Entre Djibouti et le Yémen, les migrants se croisent, ballottés entre misère et mort
Bab El Mandeb, "la porte des lamentations" en arabe. Le détroit qui sépare l’Afrique de l’Arabie, et la mer Rouge du golfe d’Aden, est régulièrement secoué par des drames. Récemment, le naufrage de deux bateaux de migrants a provoqué la mort de 52 personnes. Ce haut lieu des migrations a une particularité. Ici, les migrants se croisent.
Le 29 janvier 2019, c’est du côté de Djibouti que le drame s’est joué. Deux embarcations de migrants, surchargées, ont fait naufrage. Un bilan provisoire fait état de 52 morts. Durant plusieurs jours, la mer a rejeté des corps sur les plages de la région. 16 survivants ont été retrouvés. Les bateaux ont coulé dans une mer agitée, peu de temps après avoir quitté le port de Godoria, près d’Obock, au nord de Djibouti.
On ne sait pas précisément combien de personnes se trouvaient à bord. Un des survivants parle de 130 passagers sur son bateau, mais ne connaît pas leur nombre pour l’autre embarcation. En août 2017, un fait divers avait déjà révolté le monde. Pas moins de 300 migrants avaient été jetés à la mer par les passeurs, craignant de se faire prendre par les gardes-côtes du Yémen.
Ces migrants fuient l'Ethiopie et la Somalie en direction du Yémen, dans l'espoir d'atteindre les pays du Golfe pour y trouver du travail.
Jetés à la mer
La traversée a lieu sur des bateaux de fortune, via des passeurs. Le voyage est particulièrement dangereux : des trafiquants font de fausses promesses à des personnes vulnérables forcées de quitter les embarcations quand leurs passeurs ont peur d'être pris par les autorités.
Selon l'Organisation internationale pour les migrations (OIM), 55 000 migrants auraient fait le trajet depuis le début de l'année 2018, plus de la moitié n'a pas 18 ans.
En République de Djibouti, l'OIM gère un camp de migrants à Obock qui accueille actuellement 500 personnes. Dans cette région particulièrement troublée, la guerre au Yémen a rajouté de la confusion à la confusion. Car certains migrants sur la route du Golfe rebroussent chemin en raison de la guerre qui secoue le Yémen. Si bien que les traversées du détroit se produisent dans les deux sens. Toujours selon l’OIM, en 2017, 100 000 migrants ont rejoint le Yémen. Autant ont fui le pays ravagé par le conflit.

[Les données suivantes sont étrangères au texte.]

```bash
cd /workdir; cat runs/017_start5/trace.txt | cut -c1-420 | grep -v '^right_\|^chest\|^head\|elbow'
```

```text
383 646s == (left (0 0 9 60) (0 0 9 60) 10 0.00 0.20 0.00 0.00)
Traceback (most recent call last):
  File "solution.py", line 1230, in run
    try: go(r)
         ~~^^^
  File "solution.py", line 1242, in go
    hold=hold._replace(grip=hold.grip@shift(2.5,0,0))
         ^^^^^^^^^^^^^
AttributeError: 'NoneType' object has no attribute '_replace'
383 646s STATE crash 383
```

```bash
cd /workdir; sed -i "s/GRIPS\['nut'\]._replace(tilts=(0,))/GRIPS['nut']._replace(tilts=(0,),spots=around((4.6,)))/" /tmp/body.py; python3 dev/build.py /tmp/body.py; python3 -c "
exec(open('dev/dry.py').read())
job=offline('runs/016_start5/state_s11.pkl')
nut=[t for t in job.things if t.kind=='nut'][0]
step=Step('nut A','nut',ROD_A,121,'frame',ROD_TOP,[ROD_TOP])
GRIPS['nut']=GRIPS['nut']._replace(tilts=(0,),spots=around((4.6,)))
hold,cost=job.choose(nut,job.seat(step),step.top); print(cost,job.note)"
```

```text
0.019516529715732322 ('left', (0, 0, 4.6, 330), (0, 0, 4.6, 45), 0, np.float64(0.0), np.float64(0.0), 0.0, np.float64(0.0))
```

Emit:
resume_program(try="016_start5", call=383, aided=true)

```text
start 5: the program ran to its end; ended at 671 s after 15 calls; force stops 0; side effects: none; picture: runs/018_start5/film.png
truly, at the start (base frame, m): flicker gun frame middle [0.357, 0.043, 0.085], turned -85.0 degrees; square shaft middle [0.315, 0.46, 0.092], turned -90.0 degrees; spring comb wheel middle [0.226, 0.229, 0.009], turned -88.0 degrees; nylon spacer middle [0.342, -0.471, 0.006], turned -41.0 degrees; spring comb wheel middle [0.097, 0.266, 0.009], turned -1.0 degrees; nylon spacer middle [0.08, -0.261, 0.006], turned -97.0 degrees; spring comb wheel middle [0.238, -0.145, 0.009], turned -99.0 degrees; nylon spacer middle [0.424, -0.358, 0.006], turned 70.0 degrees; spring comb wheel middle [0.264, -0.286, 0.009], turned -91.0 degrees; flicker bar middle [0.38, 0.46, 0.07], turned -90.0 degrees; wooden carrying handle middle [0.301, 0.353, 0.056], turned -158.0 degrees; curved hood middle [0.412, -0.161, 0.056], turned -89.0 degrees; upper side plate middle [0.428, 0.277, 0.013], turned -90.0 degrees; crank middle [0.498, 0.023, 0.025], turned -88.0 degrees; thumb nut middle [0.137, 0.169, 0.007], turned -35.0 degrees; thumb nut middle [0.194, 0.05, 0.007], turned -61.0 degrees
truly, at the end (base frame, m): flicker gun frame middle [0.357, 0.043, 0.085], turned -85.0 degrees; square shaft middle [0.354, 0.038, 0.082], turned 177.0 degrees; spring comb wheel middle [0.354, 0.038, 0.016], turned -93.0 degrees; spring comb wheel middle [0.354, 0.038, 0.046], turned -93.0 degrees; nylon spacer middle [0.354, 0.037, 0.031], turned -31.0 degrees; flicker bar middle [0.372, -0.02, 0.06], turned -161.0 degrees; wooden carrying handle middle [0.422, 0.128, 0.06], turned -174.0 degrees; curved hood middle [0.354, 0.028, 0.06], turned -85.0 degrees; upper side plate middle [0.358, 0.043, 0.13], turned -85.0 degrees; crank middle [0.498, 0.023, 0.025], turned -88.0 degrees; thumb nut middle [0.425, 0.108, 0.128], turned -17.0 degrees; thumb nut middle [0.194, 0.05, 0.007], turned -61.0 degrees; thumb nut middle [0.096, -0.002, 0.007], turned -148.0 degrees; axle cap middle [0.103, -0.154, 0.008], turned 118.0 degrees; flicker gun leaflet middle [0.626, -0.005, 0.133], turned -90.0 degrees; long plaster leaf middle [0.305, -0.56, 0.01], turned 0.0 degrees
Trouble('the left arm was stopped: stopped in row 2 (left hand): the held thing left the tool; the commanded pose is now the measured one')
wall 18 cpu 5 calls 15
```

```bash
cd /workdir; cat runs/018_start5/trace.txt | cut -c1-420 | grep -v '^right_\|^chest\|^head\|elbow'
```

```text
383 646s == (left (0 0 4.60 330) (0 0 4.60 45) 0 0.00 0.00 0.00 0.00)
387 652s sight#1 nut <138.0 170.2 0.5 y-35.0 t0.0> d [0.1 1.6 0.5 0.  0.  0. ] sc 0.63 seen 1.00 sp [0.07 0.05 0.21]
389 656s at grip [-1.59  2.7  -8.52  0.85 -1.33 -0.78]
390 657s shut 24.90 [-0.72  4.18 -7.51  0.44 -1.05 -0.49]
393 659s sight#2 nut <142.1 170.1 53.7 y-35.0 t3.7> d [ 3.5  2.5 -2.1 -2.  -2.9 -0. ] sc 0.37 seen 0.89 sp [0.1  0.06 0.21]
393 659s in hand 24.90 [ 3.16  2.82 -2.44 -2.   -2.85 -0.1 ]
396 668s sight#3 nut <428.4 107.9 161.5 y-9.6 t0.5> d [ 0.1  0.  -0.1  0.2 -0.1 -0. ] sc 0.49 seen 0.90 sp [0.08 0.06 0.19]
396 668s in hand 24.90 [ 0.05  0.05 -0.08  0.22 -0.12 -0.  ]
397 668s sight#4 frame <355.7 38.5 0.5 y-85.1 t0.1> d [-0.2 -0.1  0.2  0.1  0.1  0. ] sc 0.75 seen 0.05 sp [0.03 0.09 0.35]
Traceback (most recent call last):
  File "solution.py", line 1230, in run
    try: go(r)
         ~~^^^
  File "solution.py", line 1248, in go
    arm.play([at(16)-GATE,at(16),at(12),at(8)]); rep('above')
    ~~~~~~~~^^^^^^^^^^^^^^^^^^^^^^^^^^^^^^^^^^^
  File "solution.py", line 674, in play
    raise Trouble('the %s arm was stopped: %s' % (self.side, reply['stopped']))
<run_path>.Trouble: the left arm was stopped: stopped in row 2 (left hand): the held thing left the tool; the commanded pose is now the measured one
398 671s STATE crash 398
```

La région de tous les trafics
La mer Rouge, la Somalie, l’Erythrée sont au début du 20e siècle sources de reportages et d’inspiration pour les écrivains et journalistes français. Henry de Monfreid, Joseph Kessel, Arthur Rimbaud, Romain Gary, Albert Londres ont écrit sur la Corne de l’Afrique. Leurs récits parlent de trafics, razzias, commerce de perles ou d’esclaves. Des récits où le romanesque et l’ethnologie font bon ménage. Tout n’y est pas vrai, rien n’est totalement faux. C’est ici que l’Afrique rejoint l’Arabie et que s’organise le commerce.
Pirates
La région a de tout temps été secouée par les affres de la piraterie maritime. Elle perdure jusqu’à l’époque contemporaine. Au plus fort de la crise, au début de l’année 2011, les pirates somaliens de tous poils détenaient 32 bateaux et 736 otages. Depuis, la situation s’est calmée, en raison notamment du renforcement des patrouilles maritimes et du respect des consignes de sécurité par les navires marchands. Aujourd’hui, sur son petit territoire, la République de Djibouti accueille toutes les puissances mondiales soucieuses de protéger un secteur vital pour leur économie.
Stratégique
C’est le quatrième point de passage maritime le plus fréquenté au monde. Selon les données de l’Energy Information Administration américaine, en 2013, ce détroit a vu passer chaque jour 3,8 millions de barils de pétrole brut et raffiné, dont 2,1 millions de barils en provenance du Golfe arabo-persique et à destination du Canal de Suez. Il est ainsi stratégique pour les pays importateurs, exportateurs et riverains que ce passage maritime reste libre d’accès. Alors, Djibouti accueille tout le monde. Américains, Français, Chinois et Japonais ont leur base militaire autour du port de Djibouti. Ce qui sans doute réduit la tentation des migrants de passer par là.